Kein Freibetrag und ermäßigter Steuersatz
Kein Freibetrag und ermäßigter Steuersatz nach §§ 16, 34 EStG bei Veräußerung 100%iger Beteiligung an einer Kapitalgesellschaft
Der Gewinn aus der Veräußerung einer im Privatvermögen gehaltenen 100%igen Beteiligung an einer Kapitalgesellschaft unterfällt nicht dem Anwendungsbereich des § 16 EStG, so dass hierfür weder ein Freibetrag nach § 16 Abs. 4 EStG noch der ermäßigte Steuersatz nach § 34 EStG zu gewähren ist.
Sachverhalt
Die Eheleute Max sind Gesellschafter der Max & Moritz-GmbH (M-GmbH). Herr Max (EM) ist mit 90 % und Frau Max (EF) mit 10 % beteiligt. Zudem ist EM Geschäftsführer der M-GmbH. Die Anschaffungskosten für 100 % der Anteile betrugen 26.000 EUR. Im VAZ 2017 überträgt EF ihren Anteil an der M-GmbH auf EM. Nach der Übertragung noch im VAZ 2017 veräußert EM die nun 100%igen Anteile an der M-GmbH für 165.000 EUR.
I. R. d. ESt-Erklärung beantragte EM die Berücksichtigung eines Freibetrages nach § 16 Abs. 4 sowie eine Tarifermäßigung gem. § 34 Abs. 2 Nr. 1 EStG. Zur Begründung führte er an, dass eine 100%ige Beteiligung an einer Kapitalgesellschaft einem Teilbetrieb gleichsteht (§ 16 Abs. 1 Nr. 2 Satz 2 Halbsatz 1 EStG).
Lösung des FG Düsseldorf
Nach § 16 Abs. 1 Satz 1 EStG gehören zu den Einkünften aus Gewerbebetrieb auch Gewinne, die erzielt werden bei der Veräußerung des ganzen Gewerbebetriebs oder eines Teilbetriebs.
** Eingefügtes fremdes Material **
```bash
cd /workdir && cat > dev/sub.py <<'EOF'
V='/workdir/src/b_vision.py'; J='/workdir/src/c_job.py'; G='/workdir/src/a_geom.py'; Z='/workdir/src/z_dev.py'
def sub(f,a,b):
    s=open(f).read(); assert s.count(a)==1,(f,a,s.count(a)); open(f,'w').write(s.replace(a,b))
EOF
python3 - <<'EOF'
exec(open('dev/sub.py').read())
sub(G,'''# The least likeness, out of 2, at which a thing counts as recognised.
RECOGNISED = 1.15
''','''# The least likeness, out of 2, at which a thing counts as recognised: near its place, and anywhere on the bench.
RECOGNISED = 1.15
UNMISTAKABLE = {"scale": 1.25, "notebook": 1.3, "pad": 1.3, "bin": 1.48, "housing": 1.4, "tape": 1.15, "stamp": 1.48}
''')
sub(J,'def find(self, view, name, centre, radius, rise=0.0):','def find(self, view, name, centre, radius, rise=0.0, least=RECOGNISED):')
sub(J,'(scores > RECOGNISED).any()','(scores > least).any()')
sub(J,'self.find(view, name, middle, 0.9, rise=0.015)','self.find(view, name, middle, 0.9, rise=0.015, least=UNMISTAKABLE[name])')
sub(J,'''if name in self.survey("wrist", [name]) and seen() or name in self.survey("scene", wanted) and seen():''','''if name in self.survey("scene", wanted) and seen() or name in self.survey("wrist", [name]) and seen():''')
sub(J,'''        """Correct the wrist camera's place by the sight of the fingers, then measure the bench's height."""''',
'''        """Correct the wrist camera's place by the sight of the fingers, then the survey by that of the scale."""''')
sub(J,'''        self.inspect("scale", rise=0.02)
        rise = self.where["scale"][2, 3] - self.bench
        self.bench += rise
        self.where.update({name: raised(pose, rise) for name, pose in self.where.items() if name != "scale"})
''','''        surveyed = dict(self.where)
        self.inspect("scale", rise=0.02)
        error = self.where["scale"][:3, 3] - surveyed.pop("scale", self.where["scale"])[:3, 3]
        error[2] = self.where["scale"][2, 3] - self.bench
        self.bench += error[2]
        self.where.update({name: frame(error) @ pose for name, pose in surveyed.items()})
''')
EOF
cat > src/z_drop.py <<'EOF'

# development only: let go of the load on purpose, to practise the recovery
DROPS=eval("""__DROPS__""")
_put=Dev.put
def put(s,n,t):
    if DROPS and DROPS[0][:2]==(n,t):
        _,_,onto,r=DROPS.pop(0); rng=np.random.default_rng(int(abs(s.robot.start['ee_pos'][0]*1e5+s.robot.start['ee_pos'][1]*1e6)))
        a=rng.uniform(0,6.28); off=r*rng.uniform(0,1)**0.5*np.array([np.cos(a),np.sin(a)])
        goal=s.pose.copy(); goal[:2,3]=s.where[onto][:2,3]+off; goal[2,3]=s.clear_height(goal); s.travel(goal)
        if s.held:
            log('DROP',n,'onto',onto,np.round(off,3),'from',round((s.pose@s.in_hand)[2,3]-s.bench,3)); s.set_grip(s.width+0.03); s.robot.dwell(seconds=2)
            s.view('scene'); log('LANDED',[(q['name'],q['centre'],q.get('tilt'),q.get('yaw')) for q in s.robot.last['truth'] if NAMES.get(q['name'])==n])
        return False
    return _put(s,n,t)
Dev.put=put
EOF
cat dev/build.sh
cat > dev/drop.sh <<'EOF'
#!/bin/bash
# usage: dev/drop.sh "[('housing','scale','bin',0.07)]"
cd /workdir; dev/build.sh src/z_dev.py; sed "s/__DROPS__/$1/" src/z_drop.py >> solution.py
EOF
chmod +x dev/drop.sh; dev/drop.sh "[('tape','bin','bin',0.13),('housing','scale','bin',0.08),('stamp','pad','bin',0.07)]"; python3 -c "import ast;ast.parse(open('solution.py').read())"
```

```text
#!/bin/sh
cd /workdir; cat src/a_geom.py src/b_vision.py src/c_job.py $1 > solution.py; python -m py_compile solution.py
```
Als Teilbetrieb gilt nach § 16 Abs. 1 Satz 1 Nr. 1 Satz 2 EStG auch die das gesamte Nennkapital umfassende Beteiligung an einer Kapitalgesellschaft.
Bei einer das gesamte Nennkapital umfassenden Beteiligung an einer Kapitalgesellschaft muss es sich insoweit insgesamt um notwendiges oder gewillkürtes (Sonder-)Betriebsvermögen des Steuerpflichtigen handeln, um zur Anwendung des § 16 EStG zu gelangen. Gehört die Beteiligung dagegen ganz oder teilweise zum Privatvermögen des Steuerpflichtigen – wie vorliegend – unterfällt der Gewinn aus der Veräußerung der Beteiligung an der Kapitalgesellschaft dem Anwendungsbereich des § 17 EStG.
Diese Unterscheidung des Anwendungsbereichs der Vorschriften nach der Zuordnung zum Betriebsvermögen oder Privatvermögen lässt sich zwar weder dem Wortlaut des § 16 EStG noch dem Wortlaut des § 17 EStG ausdrücklich entnehmen. Jedoch gehen sowohl die herrschende Ansicht in der Literatur als auch die Gesetzesmaterialien zur Neufassung des § 17 EStG und auch der BFH davon aus, dass sich die Übertragung von im Privatvermögen gehaltenen GmbH-Anteilen nicht nach § 16 EStG, sondern ausschließlich nach § 17 EStG beurteilt. Der Senat schließt sich dieser Rechtsauffassung an.
Die Anwendung des § 34 EStG setzt voraus, dass in dem zvE außerordentliche Einkünfte enthalten sind. Gem. § 34 Abs. 2 Halbsatz 1 EStG kommen als solche außerordentlichen Einkünfte nur die enumerativ in § 34 Abs. 2 Nr. 1 – 5 EStG aufgeführten Einkünfte in Betracht. Veräußerungsgewinne i. S. d. § 17 EStG sind dort nicht genannt. Gemeinschafts- oder verfassungsrechtliche Bedenken bestehen diesbezüglich nicht.